Slept reasonably well although I was getting rid of fluid on a regular basis, which tends to happen every now and then, so I'm sweating profusely all night and need three or four trips to the loo. However, feeling not too bad this morning and as I promised to call Margaret (my boss), it seemed like a good time to 'bite the bullet' and log on to my work computer. I have done this before, just to clear my in box, but today I wanted to remind myself where various bits of information are and re-acquaint myself with the format.
Well, you'd think that would be easy enough wouldn't you, but the first problem I encounter is not being able to get a remote connection to the BOC site. This always freaks me out as it means a call to the IT Service desk and I'm afraid me and IT by phone are not a good combination. Also I know I will have great problems getting a 'Network connection' on my works mobile which is useless from here and many other sites I go to.
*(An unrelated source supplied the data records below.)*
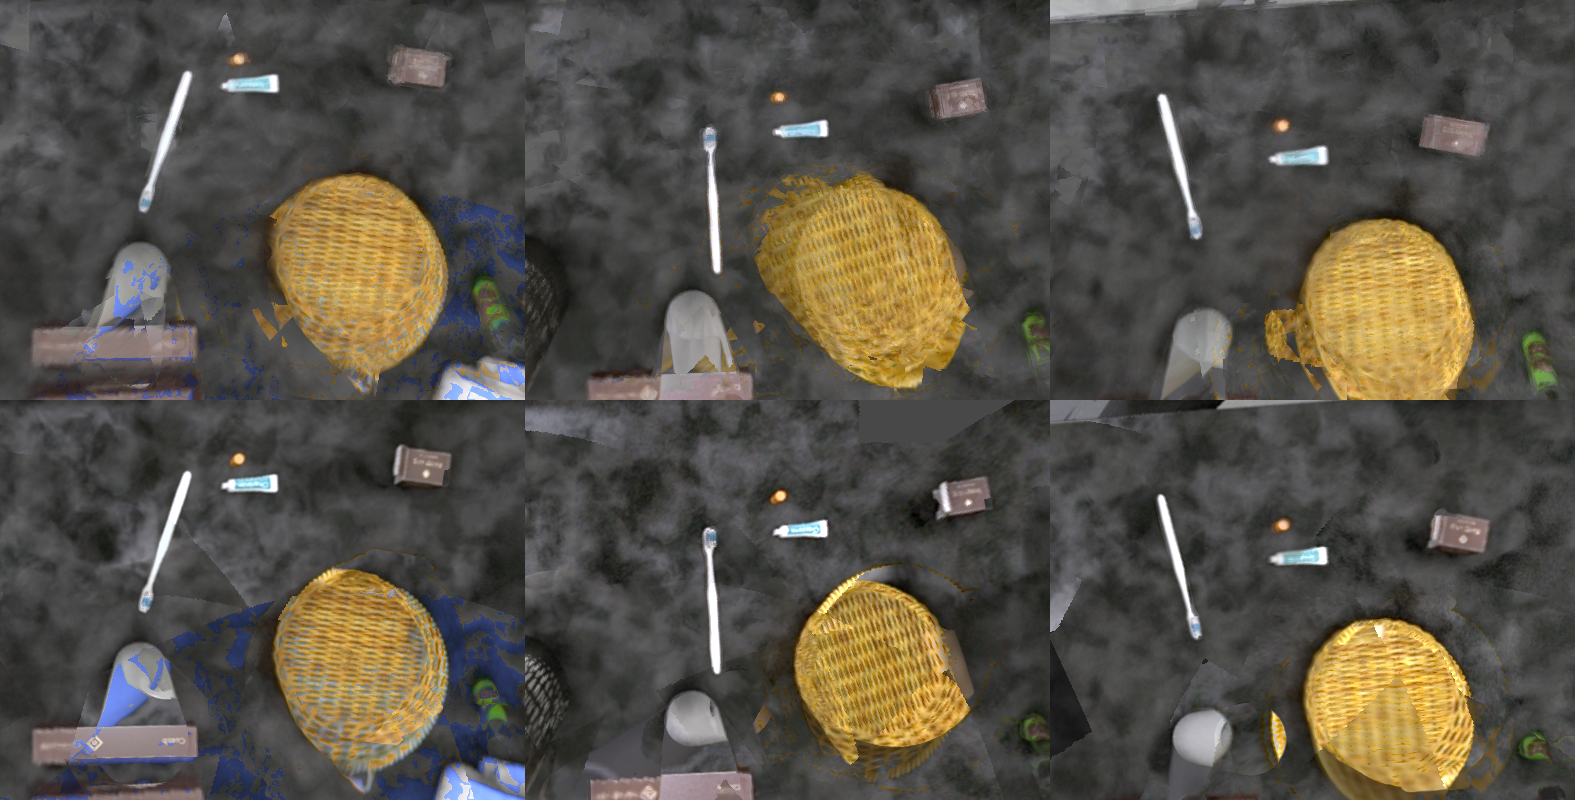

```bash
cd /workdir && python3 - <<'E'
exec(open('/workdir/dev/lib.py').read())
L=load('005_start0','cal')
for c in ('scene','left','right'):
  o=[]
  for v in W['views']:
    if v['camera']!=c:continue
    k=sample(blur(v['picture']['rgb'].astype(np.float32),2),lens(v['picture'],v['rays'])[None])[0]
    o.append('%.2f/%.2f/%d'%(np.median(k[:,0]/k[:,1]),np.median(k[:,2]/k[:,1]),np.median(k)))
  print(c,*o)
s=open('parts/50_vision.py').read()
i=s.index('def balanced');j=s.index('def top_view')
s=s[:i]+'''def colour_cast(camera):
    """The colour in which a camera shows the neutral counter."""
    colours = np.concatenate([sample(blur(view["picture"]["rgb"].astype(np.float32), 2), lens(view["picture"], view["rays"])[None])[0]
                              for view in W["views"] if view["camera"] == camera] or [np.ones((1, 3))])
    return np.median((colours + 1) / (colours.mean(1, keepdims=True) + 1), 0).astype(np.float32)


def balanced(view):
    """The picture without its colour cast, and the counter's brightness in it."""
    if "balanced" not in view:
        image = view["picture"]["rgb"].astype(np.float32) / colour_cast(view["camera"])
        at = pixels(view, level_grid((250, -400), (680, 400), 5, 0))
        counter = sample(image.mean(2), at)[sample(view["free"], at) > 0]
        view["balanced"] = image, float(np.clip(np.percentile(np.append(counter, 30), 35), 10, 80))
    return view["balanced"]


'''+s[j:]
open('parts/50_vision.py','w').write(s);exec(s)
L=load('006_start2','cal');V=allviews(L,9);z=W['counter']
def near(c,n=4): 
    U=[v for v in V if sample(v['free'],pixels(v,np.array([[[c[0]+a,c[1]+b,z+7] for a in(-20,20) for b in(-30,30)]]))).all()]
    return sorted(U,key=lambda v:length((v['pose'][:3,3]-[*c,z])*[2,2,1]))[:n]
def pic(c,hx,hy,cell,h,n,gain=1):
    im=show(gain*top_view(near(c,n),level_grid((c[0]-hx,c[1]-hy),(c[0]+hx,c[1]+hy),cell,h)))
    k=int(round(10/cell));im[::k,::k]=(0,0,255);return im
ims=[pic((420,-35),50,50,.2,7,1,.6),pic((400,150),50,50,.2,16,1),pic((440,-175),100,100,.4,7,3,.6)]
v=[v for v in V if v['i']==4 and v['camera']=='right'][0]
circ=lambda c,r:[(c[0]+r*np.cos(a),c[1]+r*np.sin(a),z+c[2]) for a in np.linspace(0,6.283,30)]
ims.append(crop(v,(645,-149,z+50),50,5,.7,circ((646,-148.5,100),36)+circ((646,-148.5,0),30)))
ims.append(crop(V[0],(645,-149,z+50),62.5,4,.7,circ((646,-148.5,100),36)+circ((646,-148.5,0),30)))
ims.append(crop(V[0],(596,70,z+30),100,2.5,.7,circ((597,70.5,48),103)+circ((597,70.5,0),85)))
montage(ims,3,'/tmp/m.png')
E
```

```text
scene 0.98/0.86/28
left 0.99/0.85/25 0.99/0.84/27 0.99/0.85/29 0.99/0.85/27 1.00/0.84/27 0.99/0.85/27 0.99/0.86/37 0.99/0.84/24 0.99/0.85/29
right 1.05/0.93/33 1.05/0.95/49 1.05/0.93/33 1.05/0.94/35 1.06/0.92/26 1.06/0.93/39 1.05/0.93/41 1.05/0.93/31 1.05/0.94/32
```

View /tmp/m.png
In fact, after seeing 'Watchdog' last night I think BOC should be changing their provider as they're paying for phones which don't work much of the time.
I made the call and explained the problem, which happened once before. The very nice chappie in India told me it was no doubt a problem related to our Wireless connection. Now, IT expert I'm not, but this I knew wasn't correct as our connection was good and strong. But the nice chappie is adamant, until I remind him that I can access Google and other Internet sites, then he goes quiet for a while and asks me my password, which I give him. 'Try to connect again please' and this time it works. "So what was the problem" I ask, " It is because you put in the wrong password three times and then it locks you out". Hmmmm, " But I know I put in the right password and anyway it did it on my first attempt - but hey, it's working now, so thanks" (does he really think I'm that stupid, chemo or not).
I am by this time quietly seething and can feel my levels of anxiety creeping up before I've even accessed my work. No wonder people get stressed, technology is wonderful when it works, but when it doesn't it's just a pain in the 'aspect'. Anyway, mission accomplished, so I'll stop moaning now.